The view of presenilins has widened since the membrane proteins were pigeonholed as villains on the business end of γ-secretase. Recent work has placed presenilins in a different light—as guardians of neuronal health. That research suggested new roles for presenilins in maintaining proper intracellular calcium signaling. Calcium dysregulation has garnered increased attention for its possible role in AD and other neurodegenerative disorders (for review, see Bezprozvanny, 2009). Last summer, scientists reported that presenilins interact with and activate sarco-endoplasmic reticulum Ca2+-ATPase (SERCA) pump proteins, and that SERCA activity seems to influence Aβ production (Green et al., 2008 and ARF related news story). Other work has suggested that presenilins function as ER calcium leak channels (Tu et al., 2006 and ARF related news story), and that several familial AD mutations specifically disrupt this Ca2+ leak function of presenilin 1 (Nelson et al., 2007). Some of these activities could be independent of presenilins’ γ-secretase activity.

Previous work from Shen’s group has reinforced the idea that presenilins are indispensable for cognition and neuronal integrity. Her team conditionally knocked out the two presenilin genes (PS1 and PS2) in mouse postnatal forebrain, and saw a progressive increase in memory impairment and neurodegeneration as these mice got older (Saura et al., 2004 and ARF related news story).

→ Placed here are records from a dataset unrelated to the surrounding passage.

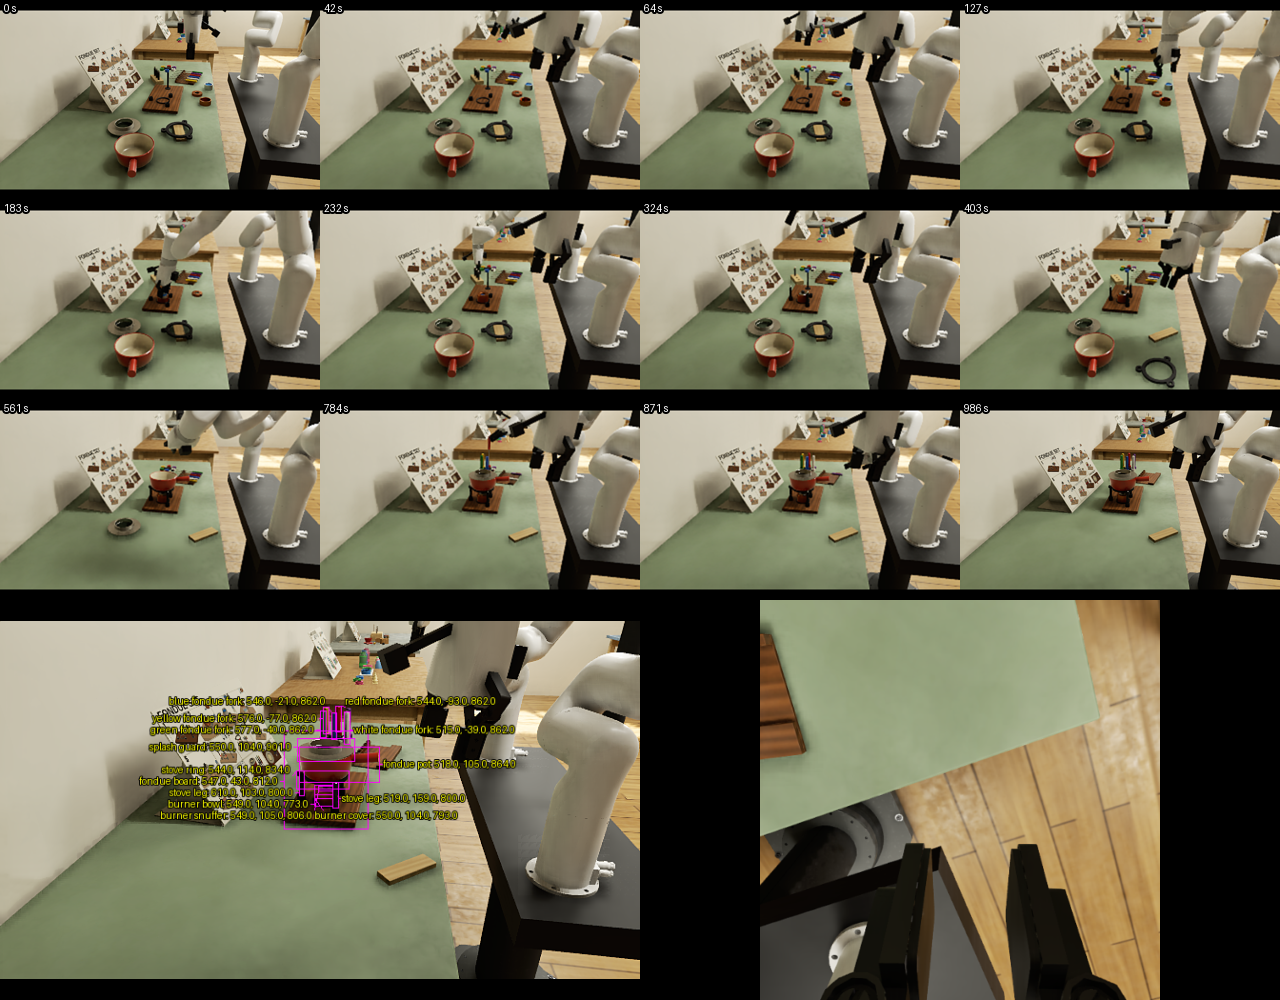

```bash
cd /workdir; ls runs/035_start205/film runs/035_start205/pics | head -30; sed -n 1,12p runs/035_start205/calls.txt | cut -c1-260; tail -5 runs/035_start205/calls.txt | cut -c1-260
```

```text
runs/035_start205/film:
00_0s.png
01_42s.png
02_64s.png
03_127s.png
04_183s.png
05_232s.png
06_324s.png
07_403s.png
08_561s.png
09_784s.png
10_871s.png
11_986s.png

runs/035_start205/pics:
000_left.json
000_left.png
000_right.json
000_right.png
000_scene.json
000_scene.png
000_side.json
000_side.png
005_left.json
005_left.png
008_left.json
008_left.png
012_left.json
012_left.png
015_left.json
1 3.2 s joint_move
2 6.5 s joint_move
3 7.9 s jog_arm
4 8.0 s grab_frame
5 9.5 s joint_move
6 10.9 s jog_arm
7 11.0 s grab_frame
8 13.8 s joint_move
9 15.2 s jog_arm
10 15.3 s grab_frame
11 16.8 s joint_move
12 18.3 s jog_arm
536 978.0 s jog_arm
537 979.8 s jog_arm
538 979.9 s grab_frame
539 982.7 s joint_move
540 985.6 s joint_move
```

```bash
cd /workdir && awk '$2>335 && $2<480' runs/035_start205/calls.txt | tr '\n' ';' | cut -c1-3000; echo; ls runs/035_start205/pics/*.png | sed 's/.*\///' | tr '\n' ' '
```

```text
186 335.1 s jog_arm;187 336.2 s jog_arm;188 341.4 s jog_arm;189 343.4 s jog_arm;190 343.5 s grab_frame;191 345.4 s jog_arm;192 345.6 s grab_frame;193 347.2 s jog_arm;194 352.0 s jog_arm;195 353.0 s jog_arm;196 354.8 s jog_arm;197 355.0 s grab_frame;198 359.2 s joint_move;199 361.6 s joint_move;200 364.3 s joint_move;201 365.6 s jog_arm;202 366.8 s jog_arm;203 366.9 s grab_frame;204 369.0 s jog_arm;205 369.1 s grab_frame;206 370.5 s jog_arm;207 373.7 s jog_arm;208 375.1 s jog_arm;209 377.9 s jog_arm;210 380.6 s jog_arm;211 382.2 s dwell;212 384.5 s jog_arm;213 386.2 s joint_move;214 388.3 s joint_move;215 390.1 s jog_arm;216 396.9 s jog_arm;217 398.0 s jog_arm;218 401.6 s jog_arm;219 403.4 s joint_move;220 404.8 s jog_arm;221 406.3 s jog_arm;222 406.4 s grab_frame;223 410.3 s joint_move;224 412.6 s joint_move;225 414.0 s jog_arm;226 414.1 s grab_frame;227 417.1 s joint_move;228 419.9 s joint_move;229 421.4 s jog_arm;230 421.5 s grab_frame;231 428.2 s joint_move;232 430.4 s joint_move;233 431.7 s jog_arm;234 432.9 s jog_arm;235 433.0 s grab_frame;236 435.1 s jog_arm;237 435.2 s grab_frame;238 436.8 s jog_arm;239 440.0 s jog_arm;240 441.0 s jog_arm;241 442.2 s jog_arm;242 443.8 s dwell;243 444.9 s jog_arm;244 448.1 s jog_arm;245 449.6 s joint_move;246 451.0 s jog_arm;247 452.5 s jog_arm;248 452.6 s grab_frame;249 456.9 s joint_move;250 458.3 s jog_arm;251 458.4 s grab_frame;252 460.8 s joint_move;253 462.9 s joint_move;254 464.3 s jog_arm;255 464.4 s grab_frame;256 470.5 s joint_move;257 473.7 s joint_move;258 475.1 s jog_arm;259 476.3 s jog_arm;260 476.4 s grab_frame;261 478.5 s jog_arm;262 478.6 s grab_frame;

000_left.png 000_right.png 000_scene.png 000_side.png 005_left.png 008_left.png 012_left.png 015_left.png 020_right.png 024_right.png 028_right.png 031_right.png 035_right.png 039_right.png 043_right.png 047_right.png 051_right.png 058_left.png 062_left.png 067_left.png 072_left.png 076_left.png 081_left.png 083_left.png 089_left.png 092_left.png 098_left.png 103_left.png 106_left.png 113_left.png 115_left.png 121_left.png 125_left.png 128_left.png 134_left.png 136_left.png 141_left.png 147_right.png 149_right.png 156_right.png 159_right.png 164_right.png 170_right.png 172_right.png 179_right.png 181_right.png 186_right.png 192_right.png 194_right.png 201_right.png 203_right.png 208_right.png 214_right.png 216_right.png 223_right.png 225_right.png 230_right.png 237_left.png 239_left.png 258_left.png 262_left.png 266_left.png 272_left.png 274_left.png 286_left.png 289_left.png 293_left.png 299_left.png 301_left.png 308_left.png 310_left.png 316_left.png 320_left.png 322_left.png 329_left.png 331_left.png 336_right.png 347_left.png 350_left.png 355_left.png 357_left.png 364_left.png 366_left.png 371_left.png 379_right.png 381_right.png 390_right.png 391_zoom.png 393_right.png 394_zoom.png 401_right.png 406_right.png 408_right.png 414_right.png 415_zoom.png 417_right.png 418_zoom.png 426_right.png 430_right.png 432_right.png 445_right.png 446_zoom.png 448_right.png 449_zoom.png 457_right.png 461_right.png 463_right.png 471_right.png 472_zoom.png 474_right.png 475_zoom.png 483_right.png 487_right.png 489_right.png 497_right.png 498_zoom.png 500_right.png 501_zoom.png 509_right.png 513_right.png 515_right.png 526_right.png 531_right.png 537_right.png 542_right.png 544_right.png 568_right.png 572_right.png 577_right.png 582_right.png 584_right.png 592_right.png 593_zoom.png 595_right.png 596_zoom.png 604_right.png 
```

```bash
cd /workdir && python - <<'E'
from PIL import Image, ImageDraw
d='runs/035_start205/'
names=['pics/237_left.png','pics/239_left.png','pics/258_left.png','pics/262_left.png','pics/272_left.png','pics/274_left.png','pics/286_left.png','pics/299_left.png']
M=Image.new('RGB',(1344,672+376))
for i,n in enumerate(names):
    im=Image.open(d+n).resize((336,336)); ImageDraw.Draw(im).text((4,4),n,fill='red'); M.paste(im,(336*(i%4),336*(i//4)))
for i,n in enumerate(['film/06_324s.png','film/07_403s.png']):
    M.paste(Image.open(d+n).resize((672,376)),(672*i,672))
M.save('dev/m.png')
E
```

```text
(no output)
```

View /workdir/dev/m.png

But this study left the researchers pondering what, mechanistically, was responsible for presenilin’s essential roles in memory and neuronal survival. The current study tackles one aspect of this issue—whether these functions of presenilin depend on its γ-secretase-dependent or -independent activities.

Led by Shen and first author Katsuhiko Tabuchi, the researchers chose a similar knockout strategy. “Rather than chase after 20 published substrates, many of which are probably not physiological, we decided to first do a genetic dissection because it would be very conclusive,” Shen told ARF. Using the same promoter that drove postnatal forebrain-specific inactivation of PS1/PS2 in their previous study, her team engineered a conditional knockout (cKO) mouse whose cortical excitatory neurons lacked expression of nicastrin, one of three other γ-secretase subunits besides presenilin. (The remaining two are presenilin enhancer 2 [Pen-2] and anterior pharynx defective 1 [Aph-1].)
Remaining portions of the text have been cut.